O Sporting caiu e caiu com estrondo na Liga Europa, mesmo antes da competição começar. A jogar em casa, os leões foram goleados pelo modesto LASK Linz, por 4-1, no play-off de acesso à fase de grupos.

Uma noite de humilhação para o universo verde e branco, num descalabro que começou a ser desenhado mais ou menos à hora de jogo, embora os sinais de um possível dissabor pairassem por Alvalade desde o primeiro minuto.

O regressado Rúben Amorim fez apenas uma alteração em relação à equipa que tinha derrotado o Paços de Ferreira, na estreia da Liga: o lesionado Jovane Cabral deu lugar ao reforço Nuno Santos.

Na companhia ao esquerdino na zona atacante leonina estiveram Vietto e Tiago Tomás. Os dois foram alternando entre a direita e o centro do ataque, mas não pode dizer-se que a dança preparada por Amorim tenha corrido propriamente bem.

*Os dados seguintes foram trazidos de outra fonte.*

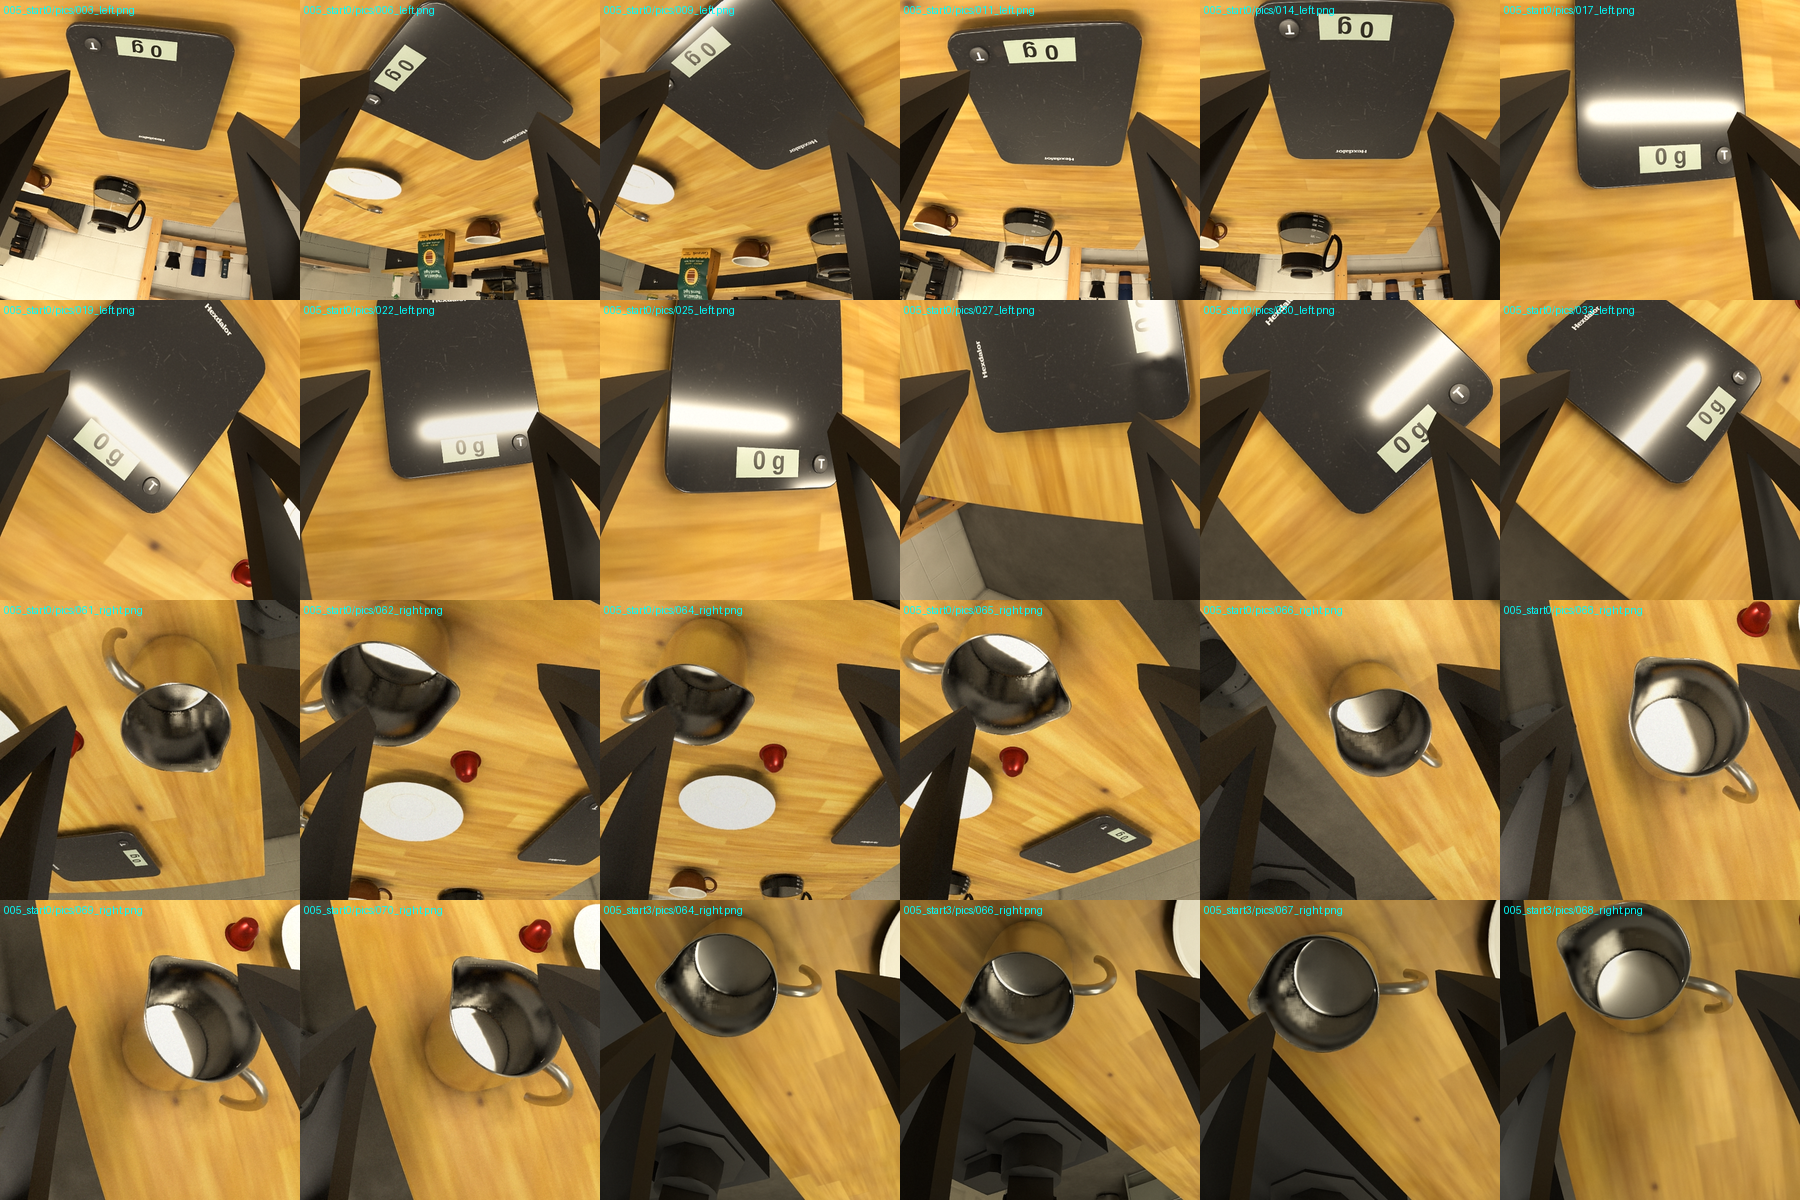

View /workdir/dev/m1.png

Do outro lado, o LASK não uma equipa propriamente chata. Os austríacos entregaram nos primeiros minutos o controlo do jogo ao Sporting, mas quase sempre com uma linha defensiva adiantada que permitia aos homens da frente do Sporting explorarem a profundidade oferecida. Só que isso não aconteceu.

Depois de um início nada famoso, o LASK chegou à vantagem ainda antes dos 15 minutos, por Trauner – muita passividade da defensiva sportinguista, principalmente Porro e Tiago Tomás –, e pôs ainda mais a nu os problemas dos soldados de Amorim nos minutos seguintes.

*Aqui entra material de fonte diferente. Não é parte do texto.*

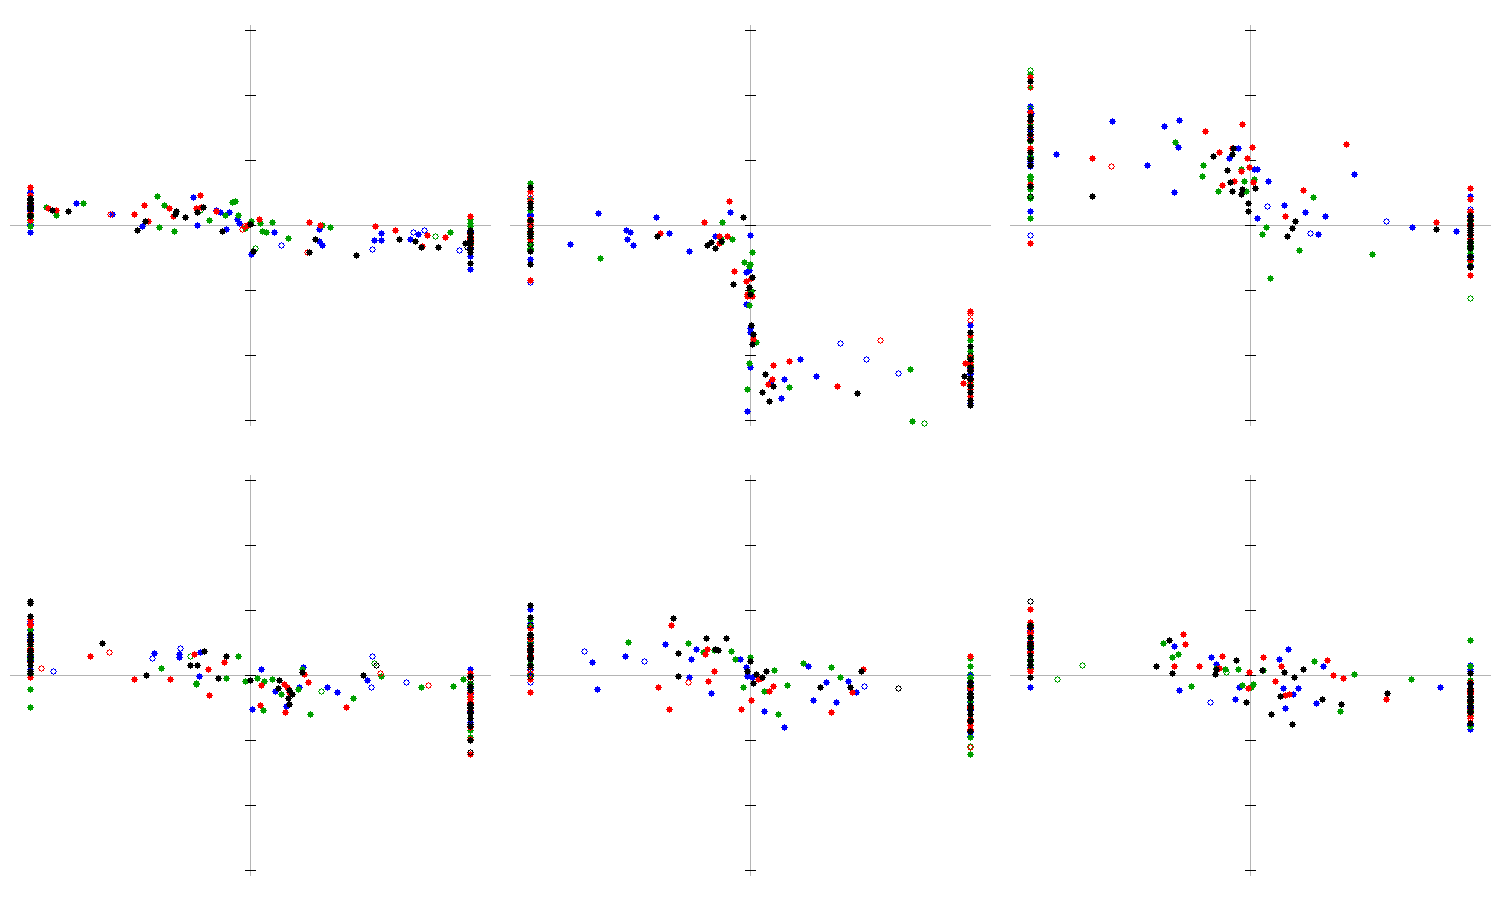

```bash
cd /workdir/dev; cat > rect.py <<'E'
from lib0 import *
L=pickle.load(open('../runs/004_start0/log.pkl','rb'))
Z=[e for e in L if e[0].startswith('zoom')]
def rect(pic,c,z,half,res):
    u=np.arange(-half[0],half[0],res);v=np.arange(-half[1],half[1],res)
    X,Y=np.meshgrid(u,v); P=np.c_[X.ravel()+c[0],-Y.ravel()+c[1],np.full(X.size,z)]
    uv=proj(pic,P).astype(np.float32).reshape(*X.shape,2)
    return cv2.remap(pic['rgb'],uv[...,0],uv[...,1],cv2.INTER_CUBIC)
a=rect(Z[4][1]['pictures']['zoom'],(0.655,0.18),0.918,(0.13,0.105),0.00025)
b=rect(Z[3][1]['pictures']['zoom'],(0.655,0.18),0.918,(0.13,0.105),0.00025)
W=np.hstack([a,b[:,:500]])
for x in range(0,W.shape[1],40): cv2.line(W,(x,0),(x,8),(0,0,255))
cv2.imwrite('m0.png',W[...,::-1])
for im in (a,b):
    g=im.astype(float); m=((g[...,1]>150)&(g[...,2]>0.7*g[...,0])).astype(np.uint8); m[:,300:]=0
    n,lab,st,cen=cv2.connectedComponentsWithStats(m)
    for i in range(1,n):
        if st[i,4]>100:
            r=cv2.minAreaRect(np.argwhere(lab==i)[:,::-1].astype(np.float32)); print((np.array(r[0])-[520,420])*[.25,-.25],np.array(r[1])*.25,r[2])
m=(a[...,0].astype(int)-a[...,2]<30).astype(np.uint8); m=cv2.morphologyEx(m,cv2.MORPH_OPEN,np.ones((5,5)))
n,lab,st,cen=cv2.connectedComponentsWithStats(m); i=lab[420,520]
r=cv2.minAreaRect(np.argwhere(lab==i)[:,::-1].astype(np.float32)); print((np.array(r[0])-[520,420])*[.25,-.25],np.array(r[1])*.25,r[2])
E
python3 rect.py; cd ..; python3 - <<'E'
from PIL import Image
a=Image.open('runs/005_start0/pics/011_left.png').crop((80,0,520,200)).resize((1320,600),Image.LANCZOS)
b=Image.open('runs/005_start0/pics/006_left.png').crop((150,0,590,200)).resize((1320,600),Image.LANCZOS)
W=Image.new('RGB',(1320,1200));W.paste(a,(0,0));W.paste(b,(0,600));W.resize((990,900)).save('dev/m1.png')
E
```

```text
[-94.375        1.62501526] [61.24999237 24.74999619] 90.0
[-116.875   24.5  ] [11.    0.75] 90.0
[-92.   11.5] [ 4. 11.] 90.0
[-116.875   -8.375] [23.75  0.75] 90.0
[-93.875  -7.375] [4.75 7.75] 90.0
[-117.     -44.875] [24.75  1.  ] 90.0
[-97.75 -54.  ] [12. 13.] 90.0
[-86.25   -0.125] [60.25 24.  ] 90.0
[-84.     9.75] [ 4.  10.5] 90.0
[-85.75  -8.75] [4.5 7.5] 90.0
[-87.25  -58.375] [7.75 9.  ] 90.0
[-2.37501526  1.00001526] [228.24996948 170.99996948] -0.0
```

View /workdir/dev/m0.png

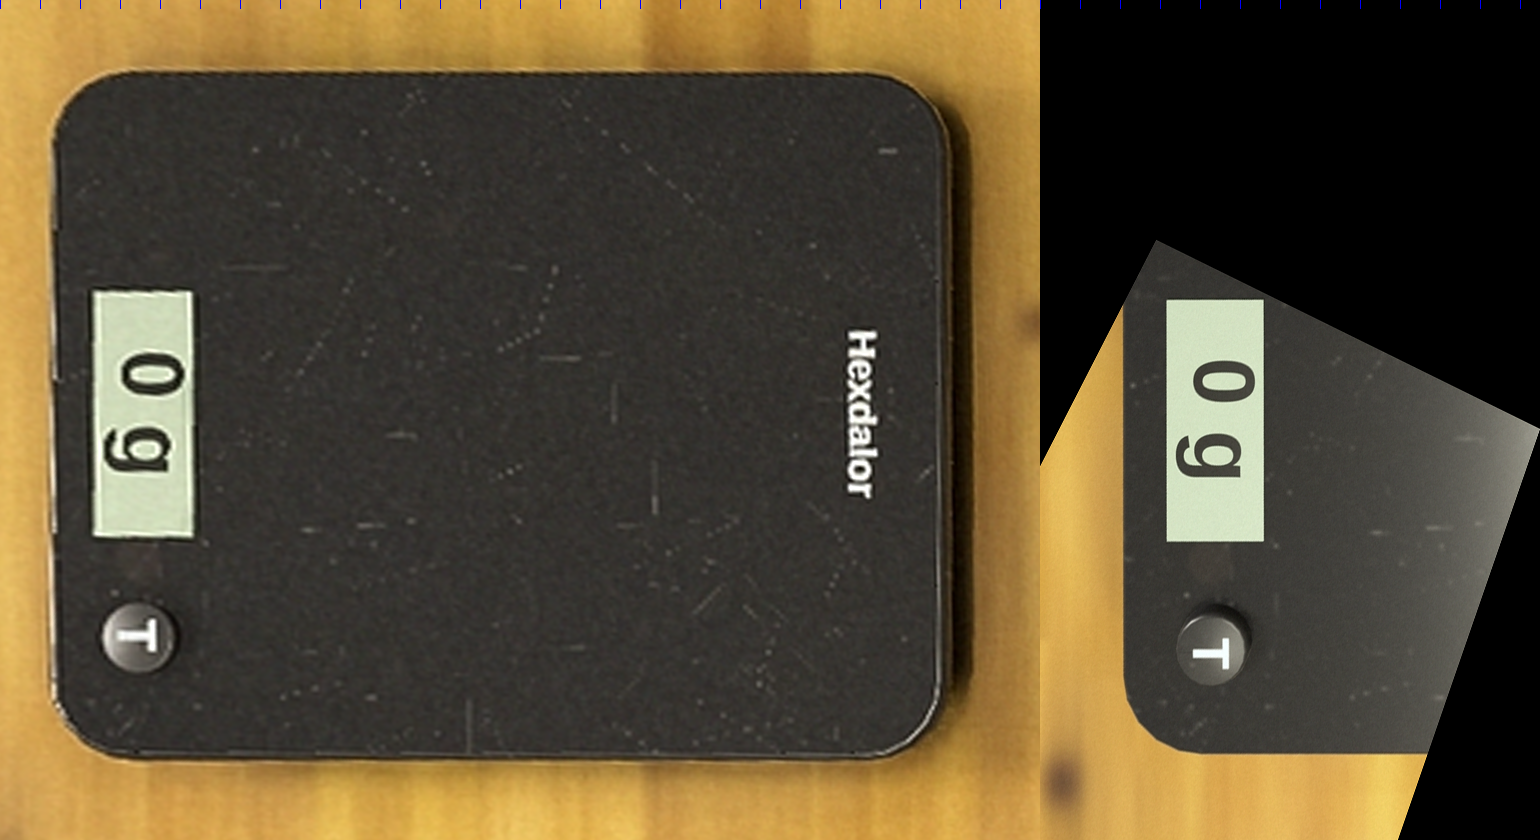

Ainda assim, a esperança verde e branca cresceu com o empate, que surgiu na melhor altura do Sporting na partida. Nuno Santos foi à direita cruzar certeiro para o cabeceamento irrepreensível de Tiago Tomás. Antes, já Vietto e Nuno Santos tinham perdido no cara a cara com o guardião adversário.

E foi isso: o Sporting ameaçou com duas oportunidades, marcou à terceira, e conseguiu empatar antes de uma das segundas partes mais negras da sua história.

11 minutos, três murros e o leão KO na Europa

E esse segundo tempo é fácil de explicar: aos 58 minutos, Pedro Porro abordou mal um cruzamento, deixou a bola chegar aos pés de Raguz, e o austríaco fez o resto na cara de Adán. Vida complicada, mas o descalabro ainda só estava a começar.

Cinco minutos depois, Coates travou Balic quando este seguia isolado e foi expulso. Um mal nunca vem só e na sequência desse lance, Michorl fez o 3-1 de livre direto.

Quatro minutos depois, mais uma aberta na defensiva leonina e Grabur, autor de duas assistências, picou a bola sobre Adán, colocando a cereja no topo do bolo austríaco.

Depois de três murros no estômago em pouco mais de dez minutos, não mais o Sporting voltou a levantar-se. Foi o KO total. Foram 20 minutos de suplício para os homens de Amorim à espera do apito final, enquanto o LASK, sempre venenoso, ia ameaçando um quinto golo que só não aconteceu por causa de Adán e da própria ineficácia.

Numa das noites europeias mais negras da sua história, o Sporting cai com estrondo em Alvalade frente a um adversário competente, sim, mas muito ao alcance dos leões.

Mesmo antes de lá chegar, o Sporting cai com estrondo da Liga Europa. Uma pancada forte que pode deixar mossa num clube que tarda em conseguir a paz que tanto deseja.